We know from studies that the closest people to the Egyptians are Nubians/Sudanics,
not Yemenis, or today's Ethiopians

2) Cush/Kush means "black" in Hebrew- used sometimes in clear reference
to dark skin- "Can the Ethiopian [or Cushite] change his skin, or the leopard
his spots?" asks Jeremiah. The use of "Cushite" is linked closer to the Egyptian
zone peoples not Yemen.


3) Numbers 12 where they get upset at Moses wife- specifically references the
word Cushite interchangeably in footnotes, pointing to the Sudan again, not
simply Ethiopians who might be near Yemen. Arabia may be in the mix but
the primary weight goes back to 'Cushite' and how it is often grouped
with other nations in Africa- like Egypt. See item 7 below.

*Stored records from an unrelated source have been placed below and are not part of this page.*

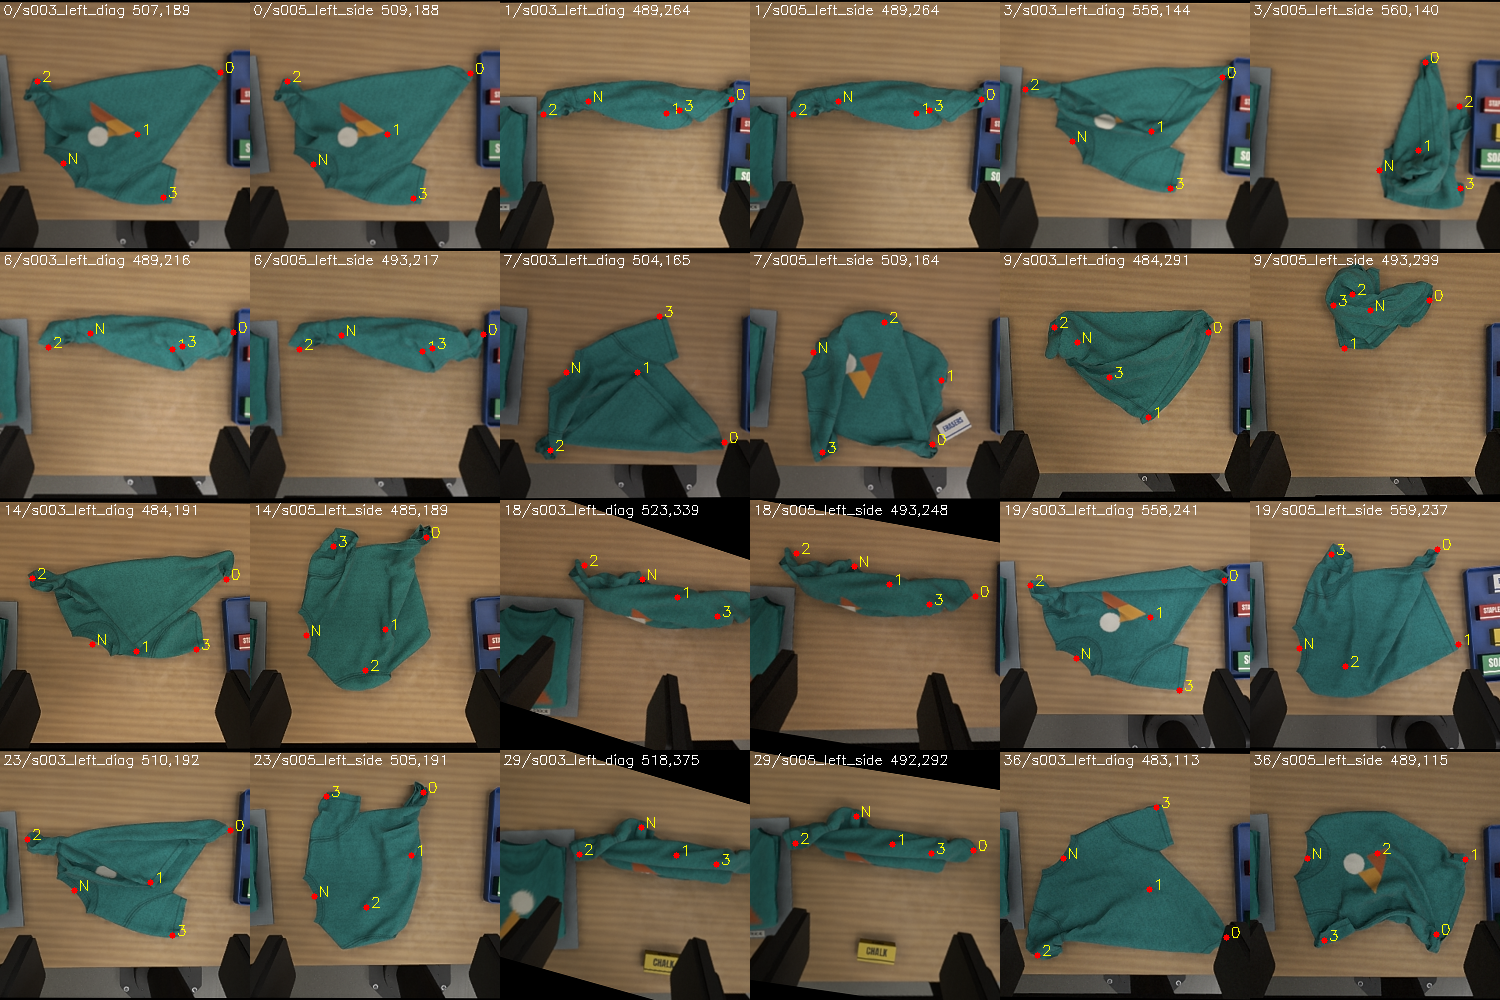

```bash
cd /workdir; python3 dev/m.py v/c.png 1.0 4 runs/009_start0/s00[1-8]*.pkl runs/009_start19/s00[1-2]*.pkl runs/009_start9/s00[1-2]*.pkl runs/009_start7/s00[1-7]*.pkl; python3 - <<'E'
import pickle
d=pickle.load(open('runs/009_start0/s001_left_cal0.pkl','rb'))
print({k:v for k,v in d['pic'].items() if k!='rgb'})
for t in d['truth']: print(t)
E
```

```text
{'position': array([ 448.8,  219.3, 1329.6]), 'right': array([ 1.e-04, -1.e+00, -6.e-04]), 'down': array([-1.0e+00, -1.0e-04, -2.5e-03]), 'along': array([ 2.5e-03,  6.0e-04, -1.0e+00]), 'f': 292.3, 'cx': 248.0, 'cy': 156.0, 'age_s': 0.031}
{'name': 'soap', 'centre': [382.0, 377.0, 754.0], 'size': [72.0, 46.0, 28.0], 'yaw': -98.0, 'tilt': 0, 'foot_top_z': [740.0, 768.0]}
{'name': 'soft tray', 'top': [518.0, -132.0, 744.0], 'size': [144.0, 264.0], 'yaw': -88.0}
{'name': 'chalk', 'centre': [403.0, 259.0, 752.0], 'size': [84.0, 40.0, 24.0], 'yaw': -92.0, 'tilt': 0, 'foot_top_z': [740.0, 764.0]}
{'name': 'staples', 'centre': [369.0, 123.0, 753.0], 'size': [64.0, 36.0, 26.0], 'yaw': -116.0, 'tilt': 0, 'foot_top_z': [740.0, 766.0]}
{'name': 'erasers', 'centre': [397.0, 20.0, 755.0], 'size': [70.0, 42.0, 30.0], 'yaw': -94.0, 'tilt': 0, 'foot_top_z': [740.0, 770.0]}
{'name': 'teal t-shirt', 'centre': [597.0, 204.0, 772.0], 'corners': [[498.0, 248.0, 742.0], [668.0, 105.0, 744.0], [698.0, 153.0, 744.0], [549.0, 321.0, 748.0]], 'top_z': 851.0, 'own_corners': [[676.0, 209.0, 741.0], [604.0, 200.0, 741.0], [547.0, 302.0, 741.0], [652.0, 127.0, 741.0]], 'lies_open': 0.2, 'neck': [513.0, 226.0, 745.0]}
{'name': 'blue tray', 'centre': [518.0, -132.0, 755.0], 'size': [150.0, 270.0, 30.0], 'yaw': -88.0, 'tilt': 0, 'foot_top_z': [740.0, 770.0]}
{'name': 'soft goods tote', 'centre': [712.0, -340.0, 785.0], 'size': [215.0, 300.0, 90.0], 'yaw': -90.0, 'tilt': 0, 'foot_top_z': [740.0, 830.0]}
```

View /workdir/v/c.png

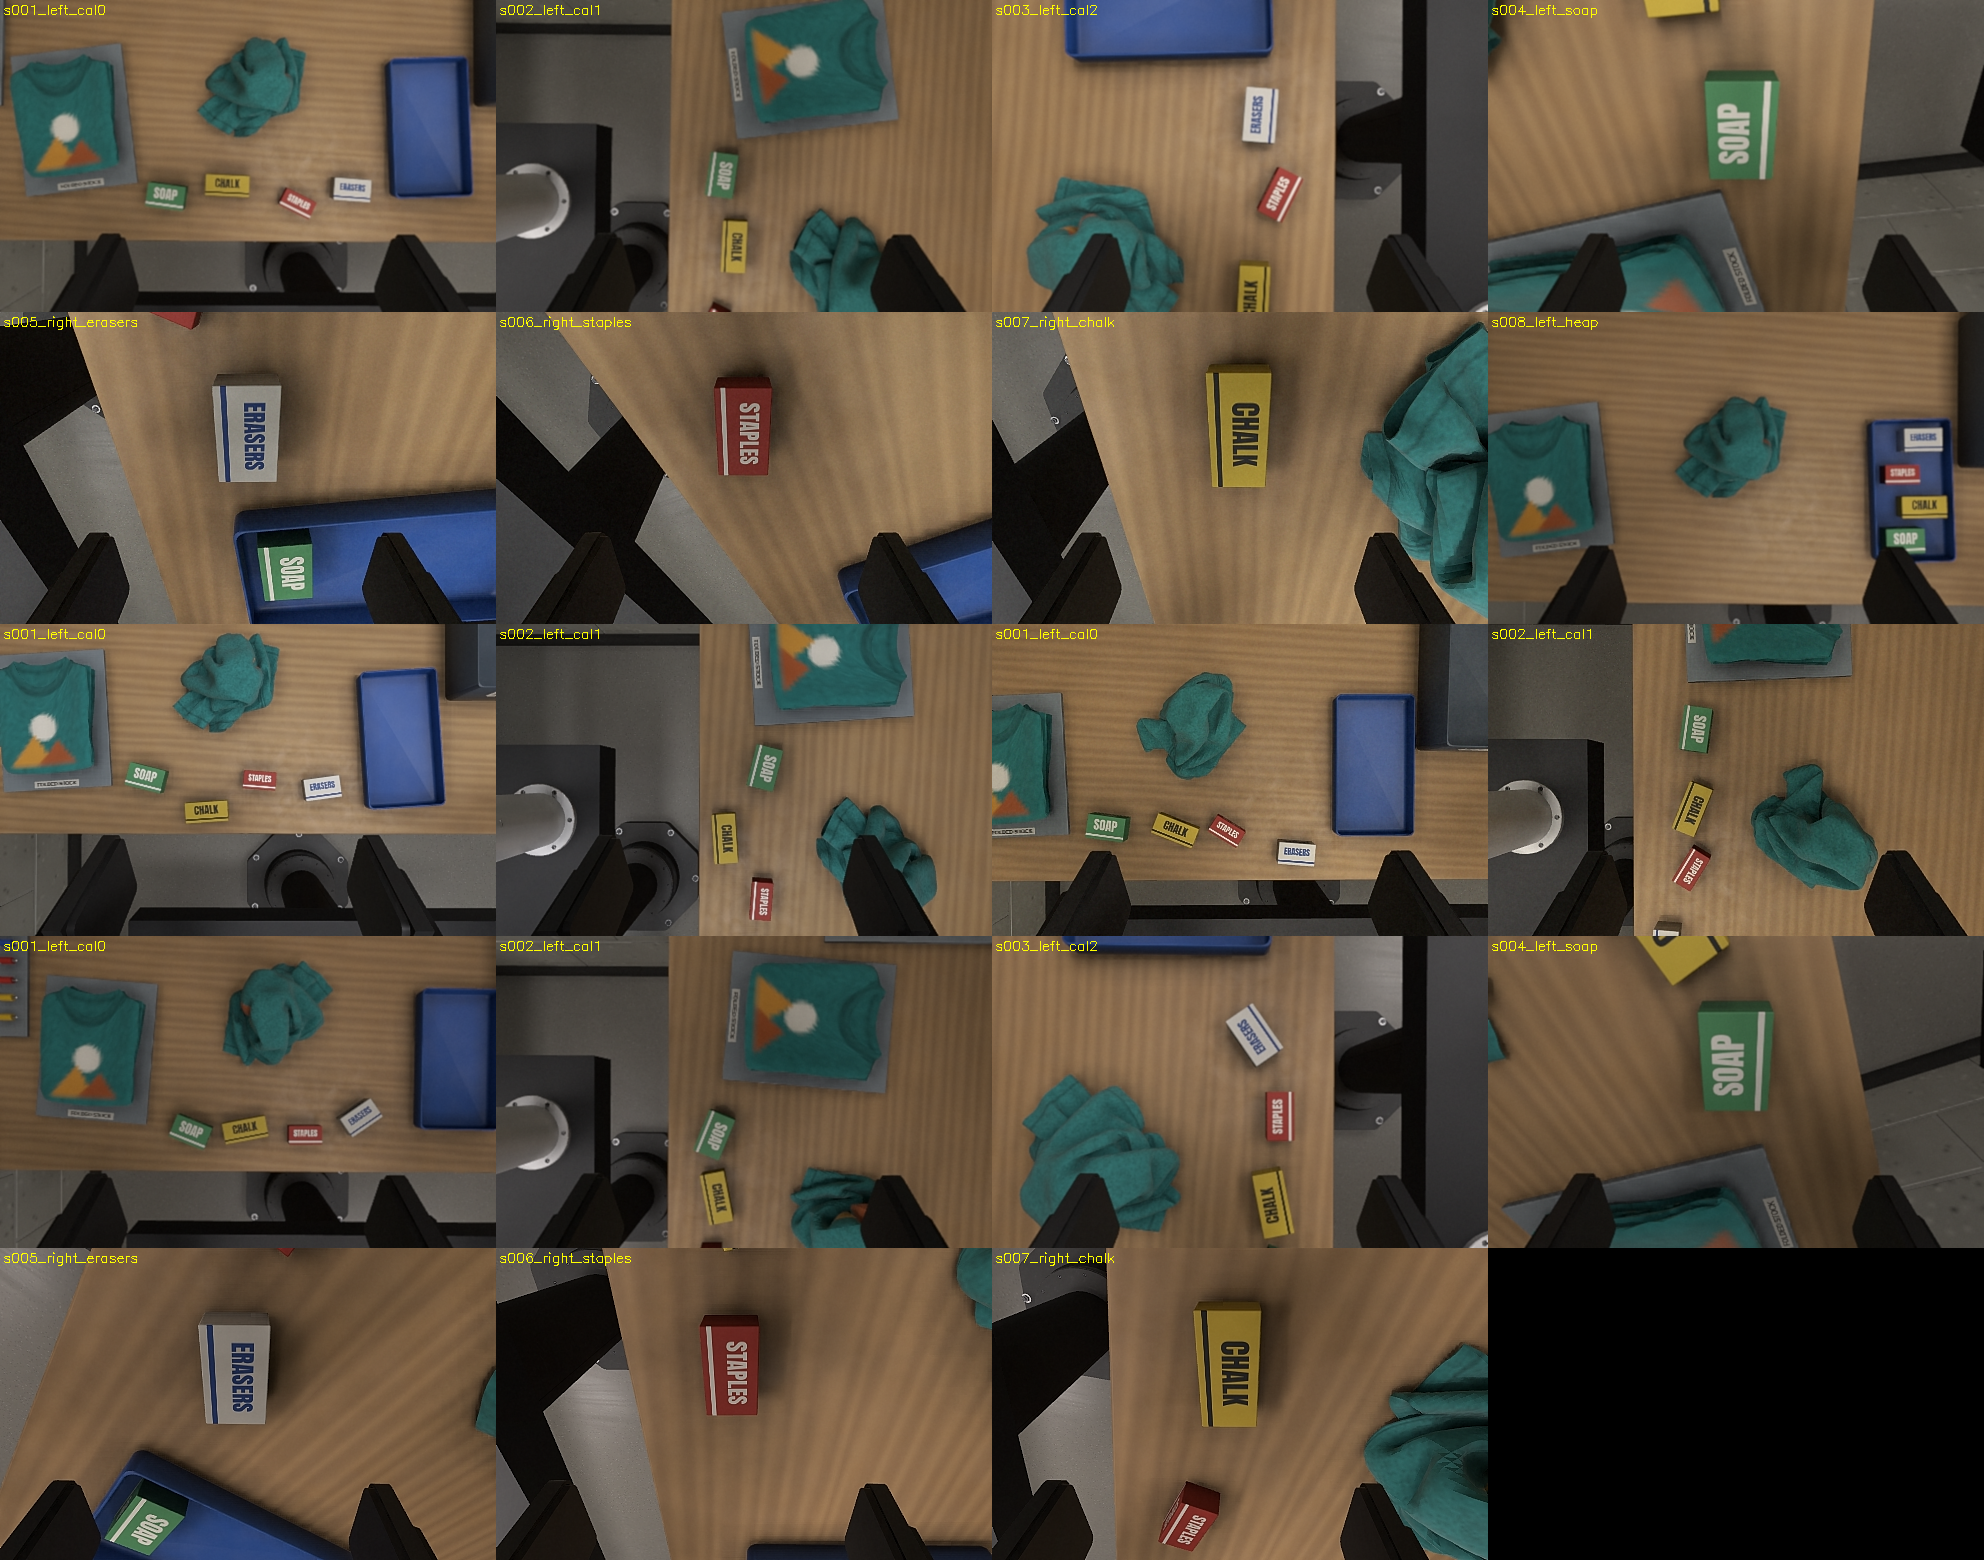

"And Miriam and Aaron spoke against Moses because of the Ethiopian
woman whom he had taken; for he had taken a Cushite as wife."

--Numbers 12:1

4) Zerah the Ethiopian came out against Asa king of Judah in 2 Chronicles.
The Jewish Encyclopedia places Zerah near Egypt, indeed holding that he was
an Egyptian pharaoh (Osorkon II). The Biblical narrative says he was an Ethiopian,
literally "Cushite" as footnotes to the good, detailed translations show.
This again shows that Cush, in this context, is identified with the region
of Egypt/Nubia/Sudan

5) The Sons of Mizraim are those renowned for handling the bow and shield- Cush, Lud etc
Jeremiah 46:9- "let the mighty men go forth: Cush and Phut that handle the shield, and the Ludim that handle the bow."
Isa 66:19 also refers to Pul or Put and Lud "that draw the bow."

Per scholar David Goldenberg 2003 The Curse of Ham:
"In a description of the foreign contingents in the Egyptian army at the battle of Carchemish in 605 B.C.E, Jer 46:9 says: "Let the warriors go forth, Kush and Put who grasp the shield. And the Ludim who grasp and draw the bow.".. However because Lud is grouped with Kush in Jer 46:9 and Ezek 30:5 and because Put, whether it is to be identified with modern Somalia or Libya is in Africa, most scholars today agree that Lud too is in Africa. And just as the bows, so too the shields of the Kushites must have made an impression. Apparently their striking feature was also their size. Similarly Strabo (17.1.54) mentions the Ethiopians' long oblong shields."
--David M. Goldenberg. The Curse of Ham: Race and Slavery in Early Judaism, Christianity, and Islam

7) As Goldenberg shows the Biblical text often groups Cush, Put, Lud etc together.
They are all related- sons of Ham or sons of Mizraim (Egypt). This again leans
the weight towards the Egyptian-Sudanic side not the Horn.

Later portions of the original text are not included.